Before the 21st century, computers were used for basic functions such as playing (rather simple) video games and typing your notes from handwriting on paper to be printed off on a page with holes on the side that you tore off.
Today, with the Internet, we have all the resources we need right at the edge of our fingers. Doesn’t it make sense to also have our professional learning online where we have everything else and where we spend a great deal of our time?
For some educators, professional development used to be such a chore, something they would dread. Online professional development has provided a way for teachers to get the information and the instruction they deserve when they want it, and more importantly, when they need it.
With the shift from traditional professional development to online professional development, there are three major improvements that will help educators as they continue to learn and do all they can for their students:
- Greater Quality for Lower Cost: Traditional professional development—the site-and-get session from a presenter paid to come to your school—would take time away from teaching and would cost the school money in substitutes for teachers. Online professional development eliminates the need for subs or time away from your students, but quality doesn’t change, at least not with PD 360. Where else can you get 120 experts on-call at no extra charge?
- It’s There When You Need It: Say you’re having a hard time with classroom management, or struggling with how to start your own PLC, no matter where you are, at school or at home, you can find the solution to your problem right away. It could be in a video segment or by talking to one of the 900,000 educators within the online PD 360 Community, but no matter how you find the answer, the resources are there for you when you need them.

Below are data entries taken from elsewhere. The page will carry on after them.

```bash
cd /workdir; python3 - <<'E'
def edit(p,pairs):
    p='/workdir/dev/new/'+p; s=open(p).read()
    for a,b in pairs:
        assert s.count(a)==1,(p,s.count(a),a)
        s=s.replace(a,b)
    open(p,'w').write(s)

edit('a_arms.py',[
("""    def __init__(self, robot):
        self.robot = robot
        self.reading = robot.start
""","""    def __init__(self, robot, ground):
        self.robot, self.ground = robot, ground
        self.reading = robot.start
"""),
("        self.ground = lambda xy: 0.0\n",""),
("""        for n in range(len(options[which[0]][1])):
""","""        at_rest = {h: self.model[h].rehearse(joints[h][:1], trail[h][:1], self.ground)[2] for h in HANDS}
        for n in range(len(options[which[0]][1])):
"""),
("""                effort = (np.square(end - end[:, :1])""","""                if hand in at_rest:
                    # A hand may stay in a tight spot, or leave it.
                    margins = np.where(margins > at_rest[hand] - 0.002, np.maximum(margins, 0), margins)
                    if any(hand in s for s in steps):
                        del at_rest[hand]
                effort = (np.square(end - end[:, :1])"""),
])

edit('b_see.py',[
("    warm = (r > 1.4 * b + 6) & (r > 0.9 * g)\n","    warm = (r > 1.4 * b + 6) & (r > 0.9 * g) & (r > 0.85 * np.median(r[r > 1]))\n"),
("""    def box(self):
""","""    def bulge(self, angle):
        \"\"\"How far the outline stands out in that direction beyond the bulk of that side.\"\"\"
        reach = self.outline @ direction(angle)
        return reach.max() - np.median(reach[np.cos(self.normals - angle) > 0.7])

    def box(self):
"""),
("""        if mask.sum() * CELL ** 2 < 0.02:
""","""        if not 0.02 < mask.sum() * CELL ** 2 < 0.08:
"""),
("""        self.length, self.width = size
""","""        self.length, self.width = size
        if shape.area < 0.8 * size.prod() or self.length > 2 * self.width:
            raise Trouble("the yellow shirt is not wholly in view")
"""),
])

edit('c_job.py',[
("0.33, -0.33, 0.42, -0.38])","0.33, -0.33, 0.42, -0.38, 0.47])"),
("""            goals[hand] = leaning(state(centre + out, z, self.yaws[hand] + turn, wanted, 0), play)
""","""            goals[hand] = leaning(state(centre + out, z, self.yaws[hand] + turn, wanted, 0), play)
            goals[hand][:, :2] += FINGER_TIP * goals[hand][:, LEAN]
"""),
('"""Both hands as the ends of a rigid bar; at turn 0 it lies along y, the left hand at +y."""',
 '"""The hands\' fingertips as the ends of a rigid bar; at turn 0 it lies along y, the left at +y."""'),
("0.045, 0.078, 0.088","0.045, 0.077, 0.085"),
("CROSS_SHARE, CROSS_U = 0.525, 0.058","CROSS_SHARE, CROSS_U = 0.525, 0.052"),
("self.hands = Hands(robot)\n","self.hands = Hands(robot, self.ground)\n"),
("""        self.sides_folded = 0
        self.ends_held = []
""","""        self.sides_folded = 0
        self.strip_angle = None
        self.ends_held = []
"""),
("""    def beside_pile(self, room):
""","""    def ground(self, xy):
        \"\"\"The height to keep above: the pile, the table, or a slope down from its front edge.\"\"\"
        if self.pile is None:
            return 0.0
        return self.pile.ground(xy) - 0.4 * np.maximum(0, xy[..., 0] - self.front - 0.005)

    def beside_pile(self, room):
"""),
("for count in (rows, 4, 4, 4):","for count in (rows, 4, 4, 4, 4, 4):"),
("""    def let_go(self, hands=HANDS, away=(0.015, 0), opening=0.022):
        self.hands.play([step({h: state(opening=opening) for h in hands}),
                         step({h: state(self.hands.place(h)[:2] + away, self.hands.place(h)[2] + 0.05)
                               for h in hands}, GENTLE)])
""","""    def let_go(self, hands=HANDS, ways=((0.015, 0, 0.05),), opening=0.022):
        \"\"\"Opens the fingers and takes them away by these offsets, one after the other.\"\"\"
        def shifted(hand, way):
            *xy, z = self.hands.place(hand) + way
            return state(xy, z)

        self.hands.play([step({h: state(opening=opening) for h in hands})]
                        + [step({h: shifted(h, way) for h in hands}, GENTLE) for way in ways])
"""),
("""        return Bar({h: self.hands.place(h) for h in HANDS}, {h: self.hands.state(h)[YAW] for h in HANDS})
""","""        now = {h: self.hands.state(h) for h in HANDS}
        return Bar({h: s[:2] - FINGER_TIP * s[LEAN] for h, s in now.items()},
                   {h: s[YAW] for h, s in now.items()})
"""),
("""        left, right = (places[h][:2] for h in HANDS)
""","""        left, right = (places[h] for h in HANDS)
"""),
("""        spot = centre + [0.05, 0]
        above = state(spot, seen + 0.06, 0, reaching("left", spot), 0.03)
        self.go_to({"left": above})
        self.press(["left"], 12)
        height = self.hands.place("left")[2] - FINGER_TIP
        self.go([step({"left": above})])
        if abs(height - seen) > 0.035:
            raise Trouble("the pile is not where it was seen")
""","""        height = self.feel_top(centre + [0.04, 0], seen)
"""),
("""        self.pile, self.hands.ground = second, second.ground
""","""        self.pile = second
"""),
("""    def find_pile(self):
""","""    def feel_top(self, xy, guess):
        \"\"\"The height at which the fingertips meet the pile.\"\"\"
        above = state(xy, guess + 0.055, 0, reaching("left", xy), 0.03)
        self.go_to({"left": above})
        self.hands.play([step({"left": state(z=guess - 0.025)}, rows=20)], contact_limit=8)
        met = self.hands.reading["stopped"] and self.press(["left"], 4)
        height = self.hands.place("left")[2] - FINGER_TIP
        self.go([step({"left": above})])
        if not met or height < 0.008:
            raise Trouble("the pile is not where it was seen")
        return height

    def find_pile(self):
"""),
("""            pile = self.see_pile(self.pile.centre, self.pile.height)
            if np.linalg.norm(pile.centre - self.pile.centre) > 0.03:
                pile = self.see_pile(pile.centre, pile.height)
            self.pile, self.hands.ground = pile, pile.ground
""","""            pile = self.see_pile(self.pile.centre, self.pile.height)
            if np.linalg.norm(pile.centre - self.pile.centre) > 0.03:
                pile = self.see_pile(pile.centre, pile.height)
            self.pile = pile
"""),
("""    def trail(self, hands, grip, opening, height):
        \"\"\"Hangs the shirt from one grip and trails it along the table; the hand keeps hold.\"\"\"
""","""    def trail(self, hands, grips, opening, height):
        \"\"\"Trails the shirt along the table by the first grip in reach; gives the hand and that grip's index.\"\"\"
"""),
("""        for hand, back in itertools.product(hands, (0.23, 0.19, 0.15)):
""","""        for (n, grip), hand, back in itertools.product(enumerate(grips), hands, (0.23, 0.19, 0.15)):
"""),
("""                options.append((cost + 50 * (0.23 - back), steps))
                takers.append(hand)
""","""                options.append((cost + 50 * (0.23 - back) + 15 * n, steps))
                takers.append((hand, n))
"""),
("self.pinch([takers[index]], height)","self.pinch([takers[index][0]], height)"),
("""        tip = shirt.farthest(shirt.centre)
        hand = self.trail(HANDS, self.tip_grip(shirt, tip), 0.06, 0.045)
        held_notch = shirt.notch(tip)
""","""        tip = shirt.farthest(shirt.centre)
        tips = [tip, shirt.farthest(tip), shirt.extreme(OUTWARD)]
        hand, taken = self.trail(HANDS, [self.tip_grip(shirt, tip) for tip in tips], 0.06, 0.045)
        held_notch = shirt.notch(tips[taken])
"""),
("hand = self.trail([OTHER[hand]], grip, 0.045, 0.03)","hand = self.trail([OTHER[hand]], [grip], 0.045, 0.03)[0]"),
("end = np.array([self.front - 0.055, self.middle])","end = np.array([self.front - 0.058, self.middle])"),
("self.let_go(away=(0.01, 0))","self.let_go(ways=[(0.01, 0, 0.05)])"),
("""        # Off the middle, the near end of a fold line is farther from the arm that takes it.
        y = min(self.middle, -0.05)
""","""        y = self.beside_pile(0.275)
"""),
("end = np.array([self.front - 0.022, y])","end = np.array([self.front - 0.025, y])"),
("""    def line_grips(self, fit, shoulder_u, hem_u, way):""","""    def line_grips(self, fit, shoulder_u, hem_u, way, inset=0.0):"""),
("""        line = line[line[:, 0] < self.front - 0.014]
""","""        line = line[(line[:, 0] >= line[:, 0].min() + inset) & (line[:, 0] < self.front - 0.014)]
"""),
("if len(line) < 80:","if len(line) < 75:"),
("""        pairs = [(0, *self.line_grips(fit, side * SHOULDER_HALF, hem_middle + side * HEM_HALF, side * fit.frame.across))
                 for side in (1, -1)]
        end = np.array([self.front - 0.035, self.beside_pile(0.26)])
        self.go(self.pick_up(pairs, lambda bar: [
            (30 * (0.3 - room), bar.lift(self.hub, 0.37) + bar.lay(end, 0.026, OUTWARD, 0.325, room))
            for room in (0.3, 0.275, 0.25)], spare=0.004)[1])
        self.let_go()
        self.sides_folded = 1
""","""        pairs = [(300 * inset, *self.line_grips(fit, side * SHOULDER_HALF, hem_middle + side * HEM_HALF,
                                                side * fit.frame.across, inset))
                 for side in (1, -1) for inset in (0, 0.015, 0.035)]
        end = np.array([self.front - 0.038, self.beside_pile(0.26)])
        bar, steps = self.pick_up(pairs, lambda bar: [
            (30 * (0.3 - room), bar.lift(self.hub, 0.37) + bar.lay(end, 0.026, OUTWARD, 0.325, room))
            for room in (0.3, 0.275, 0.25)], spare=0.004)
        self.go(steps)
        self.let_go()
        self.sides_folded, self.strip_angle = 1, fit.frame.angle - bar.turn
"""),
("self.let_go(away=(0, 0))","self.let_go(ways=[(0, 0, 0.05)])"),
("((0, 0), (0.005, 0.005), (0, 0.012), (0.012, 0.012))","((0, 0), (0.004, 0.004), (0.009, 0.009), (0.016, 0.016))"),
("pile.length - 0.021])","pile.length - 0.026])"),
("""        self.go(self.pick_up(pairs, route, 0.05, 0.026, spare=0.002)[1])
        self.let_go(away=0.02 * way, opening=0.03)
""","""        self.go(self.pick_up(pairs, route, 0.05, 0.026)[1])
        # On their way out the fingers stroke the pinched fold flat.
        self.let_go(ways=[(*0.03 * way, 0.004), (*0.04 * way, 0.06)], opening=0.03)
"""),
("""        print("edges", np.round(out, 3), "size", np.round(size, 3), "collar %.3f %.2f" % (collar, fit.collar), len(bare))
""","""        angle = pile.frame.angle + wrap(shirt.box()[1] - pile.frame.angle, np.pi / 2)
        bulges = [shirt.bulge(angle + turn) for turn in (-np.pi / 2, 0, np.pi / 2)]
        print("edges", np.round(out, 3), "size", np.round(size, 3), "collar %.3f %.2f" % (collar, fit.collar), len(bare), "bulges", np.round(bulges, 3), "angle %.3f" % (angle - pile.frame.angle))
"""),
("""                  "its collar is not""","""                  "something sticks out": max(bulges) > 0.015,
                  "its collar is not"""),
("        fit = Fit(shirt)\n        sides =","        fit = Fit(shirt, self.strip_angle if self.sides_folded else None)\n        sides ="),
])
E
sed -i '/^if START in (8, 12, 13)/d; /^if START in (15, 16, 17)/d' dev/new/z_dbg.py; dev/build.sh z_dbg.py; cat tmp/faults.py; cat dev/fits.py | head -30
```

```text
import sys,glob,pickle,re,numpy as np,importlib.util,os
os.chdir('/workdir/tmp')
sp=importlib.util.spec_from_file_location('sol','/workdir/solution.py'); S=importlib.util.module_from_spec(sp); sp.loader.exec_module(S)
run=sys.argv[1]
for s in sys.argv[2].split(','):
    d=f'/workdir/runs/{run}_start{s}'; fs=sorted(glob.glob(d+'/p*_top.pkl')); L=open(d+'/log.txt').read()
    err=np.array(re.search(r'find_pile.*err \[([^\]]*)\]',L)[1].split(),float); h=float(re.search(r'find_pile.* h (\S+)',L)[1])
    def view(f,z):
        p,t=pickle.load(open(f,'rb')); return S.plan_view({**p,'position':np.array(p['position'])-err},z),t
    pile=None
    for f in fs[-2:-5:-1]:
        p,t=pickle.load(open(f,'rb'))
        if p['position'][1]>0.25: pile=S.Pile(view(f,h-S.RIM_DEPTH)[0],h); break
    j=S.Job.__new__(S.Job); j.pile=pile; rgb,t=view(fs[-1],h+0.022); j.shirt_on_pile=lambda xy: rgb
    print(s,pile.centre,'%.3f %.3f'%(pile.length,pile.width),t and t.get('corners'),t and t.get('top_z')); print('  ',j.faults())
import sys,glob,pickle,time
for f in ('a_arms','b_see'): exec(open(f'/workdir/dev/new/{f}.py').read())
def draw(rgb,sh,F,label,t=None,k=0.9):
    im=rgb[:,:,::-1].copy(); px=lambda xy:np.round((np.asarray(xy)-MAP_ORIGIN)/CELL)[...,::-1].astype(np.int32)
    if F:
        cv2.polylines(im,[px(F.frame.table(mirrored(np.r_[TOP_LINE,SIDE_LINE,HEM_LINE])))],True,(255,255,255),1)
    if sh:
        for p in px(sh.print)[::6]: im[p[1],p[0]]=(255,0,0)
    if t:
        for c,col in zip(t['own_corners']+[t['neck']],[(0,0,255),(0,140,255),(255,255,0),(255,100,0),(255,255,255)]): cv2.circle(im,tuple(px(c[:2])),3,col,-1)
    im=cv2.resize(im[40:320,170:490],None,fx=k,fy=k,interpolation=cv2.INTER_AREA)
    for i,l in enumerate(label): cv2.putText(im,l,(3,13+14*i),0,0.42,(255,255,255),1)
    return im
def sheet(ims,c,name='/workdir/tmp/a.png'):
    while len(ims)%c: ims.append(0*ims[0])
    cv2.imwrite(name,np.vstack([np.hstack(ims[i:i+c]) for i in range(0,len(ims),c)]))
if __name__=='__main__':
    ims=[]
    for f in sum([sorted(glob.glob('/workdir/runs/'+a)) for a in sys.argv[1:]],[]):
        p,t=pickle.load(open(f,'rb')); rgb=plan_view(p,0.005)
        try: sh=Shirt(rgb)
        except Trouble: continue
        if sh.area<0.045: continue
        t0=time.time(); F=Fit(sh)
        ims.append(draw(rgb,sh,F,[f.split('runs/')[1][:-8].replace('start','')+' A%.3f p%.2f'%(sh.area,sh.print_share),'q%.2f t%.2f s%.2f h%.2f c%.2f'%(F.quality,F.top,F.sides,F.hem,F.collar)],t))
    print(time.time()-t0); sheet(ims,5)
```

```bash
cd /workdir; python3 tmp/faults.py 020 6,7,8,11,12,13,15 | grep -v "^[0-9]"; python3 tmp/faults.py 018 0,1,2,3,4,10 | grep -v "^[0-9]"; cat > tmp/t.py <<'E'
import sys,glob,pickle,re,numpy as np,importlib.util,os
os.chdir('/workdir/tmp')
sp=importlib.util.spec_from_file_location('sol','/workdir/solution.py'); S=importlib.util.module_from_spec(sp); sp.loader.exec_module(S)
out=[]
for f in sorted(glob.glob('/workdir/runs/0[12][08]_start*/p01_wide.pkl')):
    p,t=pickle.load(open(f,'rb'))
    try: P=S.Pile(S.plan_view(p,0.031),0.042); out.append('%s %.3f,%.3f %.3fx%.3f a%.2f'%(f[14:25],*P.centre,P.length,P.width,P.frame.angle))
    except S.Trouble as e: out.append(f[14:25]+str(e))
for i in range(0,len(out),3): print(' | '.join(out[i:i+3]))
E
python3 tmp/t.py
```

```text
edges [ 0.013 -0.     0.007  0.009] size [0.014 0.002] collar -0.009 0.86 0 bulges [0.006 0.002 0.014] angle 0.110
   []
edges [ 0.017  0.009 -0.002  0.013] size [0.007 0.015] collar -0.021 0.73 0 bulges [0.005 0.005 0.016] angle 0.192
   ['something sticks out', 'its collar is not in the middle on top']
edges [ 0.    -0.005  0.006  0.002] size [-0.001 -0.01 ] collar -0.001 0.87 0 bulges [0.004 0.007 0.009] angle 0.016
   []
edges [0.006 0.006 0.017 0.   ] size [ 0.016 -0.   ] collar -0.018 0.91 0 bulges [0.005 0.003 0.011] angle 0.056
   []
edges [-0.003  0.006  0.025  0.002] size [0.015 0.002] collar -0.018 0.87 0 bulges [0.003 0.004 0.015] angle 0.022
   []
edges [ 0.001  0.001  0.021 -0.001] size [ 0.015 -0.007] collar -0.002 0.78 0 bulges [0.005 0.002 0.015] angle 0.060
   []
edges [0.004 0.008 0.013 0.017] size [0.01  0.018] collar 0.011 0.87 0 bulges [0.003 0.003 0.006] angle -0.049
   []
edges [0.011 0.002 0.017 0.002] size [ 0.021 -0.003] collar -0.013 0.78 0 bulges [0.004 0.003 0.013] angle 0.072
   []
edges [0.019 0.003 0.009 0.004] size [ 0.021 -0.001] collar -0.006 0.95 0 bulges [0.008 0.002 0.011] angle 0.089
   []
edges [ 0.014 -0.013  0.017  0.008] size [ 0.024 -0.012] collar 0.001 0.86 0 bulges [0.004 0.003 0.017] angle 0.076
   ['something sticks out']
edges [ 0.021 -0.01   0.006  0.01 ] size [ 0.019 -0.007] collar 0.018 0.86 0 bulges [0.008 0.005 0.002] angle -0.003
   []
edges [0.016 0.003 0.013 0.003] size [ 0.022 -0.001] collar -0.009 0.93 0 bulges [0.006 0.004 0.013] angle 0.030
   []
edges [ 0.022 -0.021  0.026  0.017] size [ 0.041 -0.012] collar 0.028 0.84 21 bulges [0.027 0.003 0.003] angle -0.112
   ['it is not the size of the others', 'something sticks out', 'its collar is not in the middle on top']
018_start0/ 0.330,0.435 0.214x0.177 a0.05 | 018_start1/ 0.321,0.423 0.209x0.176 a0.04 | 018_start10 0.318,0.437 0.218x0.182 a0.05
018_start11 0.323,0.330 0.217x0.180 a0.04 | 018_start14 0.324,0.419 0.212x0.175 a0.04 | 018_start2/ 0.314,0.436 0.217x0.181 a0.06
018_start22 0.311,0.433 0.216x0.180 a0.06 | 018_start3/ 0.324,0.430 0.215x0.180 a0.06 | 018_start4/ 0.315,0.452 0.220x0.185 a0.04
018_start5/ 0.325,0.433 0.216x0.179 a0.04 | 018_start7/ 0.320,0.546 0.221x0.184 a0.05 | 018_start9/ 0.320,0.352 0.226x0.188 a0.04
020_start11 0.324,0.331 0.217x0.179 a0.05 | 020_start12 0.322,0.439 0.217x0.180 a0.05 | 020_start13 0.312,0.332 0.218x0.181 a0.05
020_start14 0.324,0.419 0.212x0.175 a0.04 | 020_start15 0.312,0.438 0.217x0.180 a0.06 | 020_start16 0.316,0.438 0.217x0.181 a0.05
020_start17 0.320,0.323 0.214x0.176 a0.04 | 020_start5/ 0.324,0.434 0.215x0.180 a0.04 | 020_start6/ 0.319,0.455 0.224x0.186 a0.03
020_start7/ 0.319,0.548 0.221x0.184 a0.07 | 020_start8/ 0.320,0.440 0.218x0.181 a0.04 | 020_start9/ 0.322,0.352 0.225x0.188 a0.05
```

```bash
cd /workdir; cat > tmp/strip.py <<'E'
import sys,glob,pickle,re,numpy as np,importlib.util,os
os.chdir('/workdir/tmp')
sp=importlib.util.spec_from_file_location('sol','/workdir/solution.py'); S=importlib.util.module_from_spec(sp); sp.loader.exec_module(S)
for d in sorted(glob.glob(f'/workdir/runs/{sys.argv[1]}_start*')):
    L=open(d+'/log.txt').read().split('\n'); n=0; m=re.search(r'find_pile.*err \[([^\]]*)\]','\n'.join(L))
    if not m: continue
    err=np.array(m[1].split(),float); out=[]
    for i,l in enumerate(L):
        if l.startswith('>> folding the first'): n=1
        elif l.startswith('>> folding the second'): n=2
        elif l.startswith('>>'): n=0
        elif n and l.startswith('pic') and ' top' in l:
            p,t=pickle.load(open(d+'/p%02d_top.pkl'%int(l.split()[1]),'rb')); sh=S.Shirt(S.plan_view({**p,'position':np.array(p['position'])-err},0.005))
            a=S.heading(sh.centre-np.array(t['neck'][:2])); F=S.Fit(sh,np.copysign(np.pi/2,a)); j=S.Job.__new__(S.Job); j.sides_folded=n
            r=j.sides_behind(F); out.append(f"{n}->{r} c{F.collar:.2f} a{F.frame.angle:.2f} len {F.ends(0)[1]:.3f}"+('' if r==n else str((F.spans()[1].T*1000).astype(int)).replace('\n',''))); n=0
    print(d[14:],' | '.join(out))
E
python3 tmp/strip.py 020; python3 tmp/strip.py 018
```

- It Only Gets Better From Here: Because online professional development is indeed online, it is easy to update and add more content as the needs of 21st century students and teachers grow. As standards change along with the very dynamics of the classroom, professional learning will have to adapt to give educators and students the resources they need. Online professional development allows for new resources in a matter or weeks to months instead of waiting for the next version of a book to be released or the next lecture from an education professional.